Endocrine Abstracts (2015) 38 P101 | DOI: 10.1530/endoabs.38.P101

A complex case of MEN1

Dukhabandhu Naik, D M Mahesh, H S Asha, Deepak T Abraham, Nylla Shanthly, Anuradha Chandramohan, Deepak Burad, Banumathi Ramakrishna, M J Paul, Nitin Kapoor, Thomas Paul, Ari G Chacko & Nihal Thomas

Christian Medical Collge, Vellore, Tamil Nadu, India.

Objective: We report the rare case of a 45-year-old male with multiple endocrine neoplasm 1 (MEN1) with simultaneous occurrence characteristic tumours leading to a delicately balanced metabolic homeostasis.

Methods: Clinical, biochemical, and radiological data of this patient diagnosed to have MEN1 were analysed and the challenges in the management of these neuroendocrine tumours are discussed.

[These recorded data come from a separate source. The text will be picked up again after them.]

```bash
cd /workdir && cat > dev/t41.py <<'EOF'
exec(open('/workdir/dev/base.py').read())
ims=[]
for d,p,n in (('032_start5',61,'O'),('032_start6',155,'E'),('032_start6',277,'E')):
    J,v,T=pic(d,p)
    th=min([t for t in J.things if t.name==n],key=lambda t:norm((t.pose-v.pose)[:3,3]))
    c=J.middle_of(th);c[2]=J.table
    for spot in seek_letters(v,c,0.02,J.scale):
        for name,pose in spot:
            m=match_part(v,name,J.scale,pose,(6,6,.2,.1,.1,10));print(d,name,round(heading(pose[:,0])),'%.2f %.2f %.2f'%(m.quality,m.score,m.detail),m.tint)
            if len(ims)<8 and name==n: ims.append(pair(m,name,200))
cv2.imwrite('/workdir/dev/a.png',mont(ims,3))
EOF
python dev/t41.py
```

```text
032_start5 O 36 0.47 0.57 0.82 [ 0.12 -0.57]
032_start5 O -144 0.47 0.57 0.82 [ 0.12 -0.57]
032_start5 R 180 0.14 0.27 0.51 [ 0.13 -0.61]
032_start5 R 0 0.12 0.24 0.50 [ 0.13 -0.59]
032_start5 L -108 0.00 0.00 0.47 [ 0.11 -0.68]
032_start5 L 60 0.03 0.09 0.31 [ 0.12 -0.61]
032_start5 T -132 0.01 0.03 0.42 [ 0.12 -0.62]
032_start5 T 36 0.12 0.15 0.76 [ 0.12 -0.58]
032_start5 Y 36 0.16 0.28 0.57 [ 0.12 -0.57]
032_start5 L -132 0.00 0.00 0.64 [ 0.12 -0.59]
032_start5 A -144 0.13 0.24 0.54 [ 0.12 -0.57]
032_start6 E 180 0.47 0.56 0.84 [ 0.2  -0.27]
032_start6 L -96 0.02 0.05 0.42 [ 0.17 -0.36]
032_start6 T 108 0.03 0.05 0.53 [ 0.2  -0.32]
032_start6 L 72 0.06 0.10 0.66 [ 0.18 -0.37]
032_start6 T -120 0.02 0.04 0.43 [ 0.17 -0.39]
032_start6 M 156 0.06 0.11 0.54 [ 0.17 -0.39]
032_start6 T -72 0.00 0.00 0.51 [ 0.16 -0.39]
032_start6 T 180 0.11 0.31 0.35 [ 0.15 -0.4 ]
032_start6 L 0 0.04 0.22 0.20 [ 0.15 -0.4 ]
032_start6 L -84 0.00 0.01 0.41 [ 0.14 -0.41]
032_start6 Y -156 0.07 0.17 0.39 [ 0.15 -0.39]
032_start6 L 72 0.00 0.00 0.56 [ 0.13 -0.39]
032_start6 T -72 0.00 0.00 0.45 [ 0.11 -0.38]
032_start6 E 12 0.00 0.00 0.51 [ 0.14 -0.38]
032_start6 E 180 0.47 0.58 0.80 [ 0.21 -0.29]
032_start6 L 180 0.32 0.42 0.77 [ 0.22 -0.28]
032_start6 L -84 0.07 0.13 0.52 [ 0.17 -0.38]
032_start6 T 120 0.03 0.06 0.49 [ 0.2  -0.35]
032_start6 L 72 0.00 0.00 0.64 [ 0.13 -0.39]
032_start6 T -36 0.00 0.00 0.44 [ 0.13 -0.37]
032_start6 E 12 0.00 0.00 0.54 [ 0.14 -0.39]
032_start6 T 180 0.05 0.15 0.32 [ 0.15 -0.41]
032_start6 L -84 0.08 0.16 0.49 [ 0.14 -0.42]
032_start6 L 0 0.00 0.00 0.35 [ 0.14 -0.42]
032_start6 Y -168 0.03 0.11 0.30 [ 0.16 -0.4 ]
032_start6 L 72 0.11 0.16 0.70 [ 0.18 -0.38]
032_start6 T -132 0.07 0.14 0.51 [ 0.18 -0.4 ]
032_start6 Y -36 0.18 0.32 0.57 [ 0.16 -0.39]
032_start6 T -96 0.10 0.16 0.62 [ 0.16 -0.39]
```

Case illustration: A 45-year-old gentleman presented with hip pain, acral enlargement, erectile dysfunction, and early morning hypoglycaemic symptoms. He was diagnosed to have MEN1 with primary hyperparathyroidism, acromegaly due to GH and prolactin co-secreting Hardy’s grade E pituitary macroadenoma, pancreatic neuro-endocrine tumours (PNETs) with biochemical evidence of both hyperinsulinaemic hypoglycaemia and hypergastrinemia. He also had collagenomas, lipomas, and non-functioning thymic and bilateral adrenal adenomas. He had a delicate metabolic homeostasis due to GH and insulin counterbalancing the glucose and; parathormone and GH counterbalancing serum phosphate. In view of limited mobility due to hip pain, proximal myopathy, and secondary osteoporosis he first underwent three and 1/2 gland parathyroidectomy in 2012. Acromegaly, hyperprolactinemia, and the PNETs were initially medically managed with octreotide LAR and cabergoline. Subsequently, in 2013 he underwent subtotal excision of the pituitary macrodadenoma. After pituitary surgery he had worsening of hypoglycemic episodes despite diazoxide therapy. Hence he underwent distal pancreatectomy with enucleation of PNETs in the head and uncinate process of pancreas, excision of duodenal (D2) submucosal tumours and omental lymphnode dissection. Histopathology confirmed multiple NETs in pancreas, duodenum and lymphnodes, with tumour immunopositivity for pancytokeratin, synaptophysin, and chromogranin (MIB1 index 2–3%). Following the resection of NETs, his GH levels declined; however he was continued on cabergoline for persistent hyperprolactinaemia.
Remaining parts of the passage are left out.